EV Leaders: Dr Alex Howard founder of Clipper Automotive 

    Clipper Automotiveis a start-up electric vehicle (EV) company that is currently focused on converting London taxis to fully electric powertrains. It’s the brainchild of Dr Alex Howard, and along with fellow founder, Janosch Oppermann, and their London-based team, have developed a scalable conversion system for this. 

    Retrofitting is a great opportunity for repurposing many useable cabs and Clipper currently offers the greenest electric taxis on the market. Converting is much cheaper than replacement and saves lots of highly useable vehicles going to landfill. 

    Along with use in London, Clipper is also launching in Oxford, since City Council have removed barriers to licensing for zero emissions taxis. They have issued Clipper with Hackney Carriage Numbers to start operating clean taxis in Oxford. 

    Howard has a PhD in manufacturing planning and control systems and is the operations director at Media Powerhouse helping to drive change.

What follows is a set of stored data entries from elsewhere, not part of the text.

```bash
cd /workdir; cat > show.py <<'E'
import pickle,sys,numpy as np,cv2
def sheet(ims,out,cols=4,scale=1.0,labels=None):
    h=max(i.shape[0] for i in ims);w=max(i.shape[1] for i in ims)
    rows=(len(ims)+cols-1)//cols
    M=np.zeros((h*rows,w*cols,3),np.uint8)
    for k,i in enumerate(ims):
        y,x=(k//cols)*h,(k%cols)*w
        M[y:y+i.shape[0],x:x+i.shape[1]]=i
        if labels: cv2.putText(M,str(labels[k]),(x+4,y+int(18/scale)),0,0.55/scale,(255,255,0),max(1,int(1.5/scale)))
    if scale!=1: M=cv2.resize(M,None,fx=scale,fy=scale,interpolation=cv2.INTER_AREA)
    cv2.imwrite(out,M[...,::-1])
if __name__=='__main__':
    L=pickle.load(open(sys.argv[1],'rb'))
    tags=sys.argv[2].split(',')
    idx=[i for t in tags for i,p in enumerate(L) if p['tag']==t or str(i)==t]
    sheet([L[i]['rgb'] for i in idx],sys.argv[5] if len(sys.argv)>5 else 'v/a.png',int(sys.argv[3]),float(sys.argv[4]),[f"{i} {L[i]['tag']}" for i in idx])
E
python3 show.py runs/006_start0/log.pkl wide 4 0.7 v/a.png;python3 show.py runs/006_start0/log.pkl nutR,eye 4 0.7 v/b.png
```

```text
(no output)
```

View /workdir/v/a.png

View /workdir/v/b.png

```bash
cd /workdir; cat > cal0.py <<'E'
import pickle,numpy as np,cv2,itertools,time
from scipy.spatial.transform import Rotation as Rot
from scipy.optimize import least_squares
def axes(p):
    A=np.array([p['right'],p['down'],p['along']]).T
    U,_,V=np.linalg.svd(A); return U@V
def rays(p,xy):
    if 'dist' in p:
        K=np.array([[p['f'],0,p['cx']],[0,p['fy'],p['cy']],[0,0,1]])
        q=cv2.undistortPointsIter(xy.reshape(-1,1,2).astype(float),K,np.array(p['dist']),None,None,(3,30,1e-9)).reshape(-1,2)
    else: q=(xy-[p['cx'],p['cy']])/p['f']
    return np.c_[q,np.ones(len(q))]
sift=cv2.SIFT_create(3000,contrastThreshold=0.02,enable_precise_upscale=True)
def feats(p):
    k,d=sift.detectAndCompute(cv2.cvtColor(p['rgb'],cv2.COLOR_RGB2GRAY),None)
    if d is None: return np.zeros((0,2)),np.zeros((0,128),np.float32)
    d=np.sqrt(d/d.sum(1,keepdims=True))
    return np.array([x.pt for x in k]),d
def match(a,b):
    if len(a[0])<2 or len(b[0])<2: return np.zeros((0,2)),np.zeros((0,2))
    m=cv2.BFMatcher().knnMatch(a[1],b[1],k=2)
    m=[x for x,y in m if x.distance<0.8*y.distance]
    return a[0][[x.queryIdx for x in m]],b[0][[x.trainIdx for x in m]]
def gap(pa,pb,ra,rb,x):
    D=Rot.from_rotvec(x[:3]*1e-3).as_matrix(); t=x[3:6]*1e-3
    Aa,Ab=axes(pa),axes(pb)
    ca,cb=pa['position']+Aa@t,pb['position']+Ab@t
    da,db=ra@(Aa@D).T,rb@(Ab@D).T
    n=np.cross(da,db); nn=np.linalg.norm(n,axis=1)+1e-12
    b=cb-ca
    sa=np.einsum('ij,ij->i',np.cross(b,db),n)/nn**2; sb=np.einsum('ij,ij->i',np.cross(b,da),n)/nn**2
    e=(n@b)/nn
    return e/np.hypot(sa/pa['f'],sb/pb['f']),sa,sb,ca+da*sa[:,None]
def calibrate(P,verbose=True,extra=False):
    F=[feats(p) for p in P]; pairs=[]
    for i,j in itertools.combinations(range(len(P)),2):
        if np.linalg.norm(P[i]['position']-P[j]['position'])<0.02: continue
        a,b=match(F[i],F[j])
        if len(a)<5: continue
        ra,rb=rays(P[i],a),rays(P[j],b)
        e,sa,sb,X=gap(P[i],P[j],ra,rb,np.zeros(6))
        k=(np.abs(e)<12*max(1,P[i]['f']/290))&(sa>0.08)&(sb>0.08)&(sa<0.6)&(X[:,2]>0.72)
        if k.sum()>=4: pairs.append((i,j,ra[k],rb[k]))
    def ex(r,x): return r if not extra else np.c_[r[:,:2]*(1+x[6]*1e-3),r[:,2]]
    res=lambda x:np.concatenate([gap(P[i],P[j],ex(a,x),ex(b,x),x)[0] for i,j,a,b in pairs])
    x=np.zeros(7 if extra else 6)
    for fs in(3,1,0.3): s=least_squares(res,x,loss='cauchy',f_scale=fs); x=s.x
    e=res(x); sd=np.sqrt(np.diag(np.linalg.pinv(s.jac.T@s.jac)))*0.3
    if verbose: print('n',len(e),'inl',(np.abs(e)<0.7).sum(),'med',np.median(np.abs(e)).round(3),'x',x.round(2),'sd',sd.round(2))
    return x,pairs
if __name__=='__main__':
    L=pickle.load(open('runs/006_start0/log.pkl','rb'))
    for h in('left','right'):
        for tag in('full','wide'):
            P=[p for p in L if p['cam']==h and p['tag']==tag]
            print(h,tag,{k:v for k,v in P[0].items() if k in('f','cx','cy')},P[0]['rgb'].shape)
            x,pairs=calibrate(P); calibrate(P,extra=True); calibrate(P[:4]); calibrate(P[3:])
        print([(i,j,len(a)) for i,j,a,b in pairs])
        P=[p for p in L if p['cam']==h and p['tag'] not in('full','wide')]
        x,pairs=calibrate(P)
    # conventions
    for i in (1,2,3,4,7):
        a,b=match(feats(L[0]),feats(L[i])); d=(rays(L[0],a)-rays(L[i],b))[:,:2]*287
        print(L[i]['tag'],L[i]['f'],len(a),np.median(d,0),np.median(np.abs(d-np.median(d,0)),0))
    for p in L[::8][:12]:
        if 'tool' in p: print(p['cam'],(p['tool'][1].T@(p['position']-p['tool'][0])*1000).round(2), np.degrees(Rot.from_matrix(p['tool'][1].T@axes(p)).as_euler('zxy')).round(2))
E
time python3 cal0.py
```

Before this, he was a sustainability management consultant at Southfacing Services. He also spent 10 years at BT Global Services as head of customer experience and head of business improvement. 

    This means Howard brings a lot of experience and ideas to the zero emissions table. He’s an interesting character and wants to drive change for a greener cleaner future. We caught up with Howard to find out more.

    EDs: Your background is at BT on the customer experience side. How does that work inform your current business?

    I’ve always been interested in driving change and the carrots and sticks needed to do it. At BT I defined a measure of customer experience “Right First Time” which was used throughout BT to reward teams and incentivise process change.  

    For the taxi trade, there is a lot of pressure to change with passenger preferences, emissions zones and council licensing conditions. Until now, taxi drivers have only had limited, rather expensive options. Clipper Cabs address these issues and are a win-win for everyone to help make the transition to net zero easier.

    EDs: You have a PhD in manufacturing planning and control systems. How do you draw upon that academic experience?

    A lot of modern management techniques and methods of driving continuous improvement has its roots in manufacturing systems thinking from earlier in the 20th century. I believe this systems thinking and many of the tools and techniques (six sigma, kaizen, lean, agile etc.) can be used to great effect to help us achieve true sustainability and a circular economy.

    EDs: How did you end up in the world of black cabs and where did the idea for converting them come from?

    When we started, diesel cabs were the worst polluting single vehicle type on the streets of London. I have kids, live, work and cycle in London and couldn’t believe they were still around. With everything we knew about the damage air pollution does to our health, as well as the CO2 emissions something needed to be done.

    I started looking into it and realised they were a perfect candidate for conversion to electric powertrains. They are strong, serviceable and high utilisation vehicles. A London taxi can do 500,000 miles in its lifetime.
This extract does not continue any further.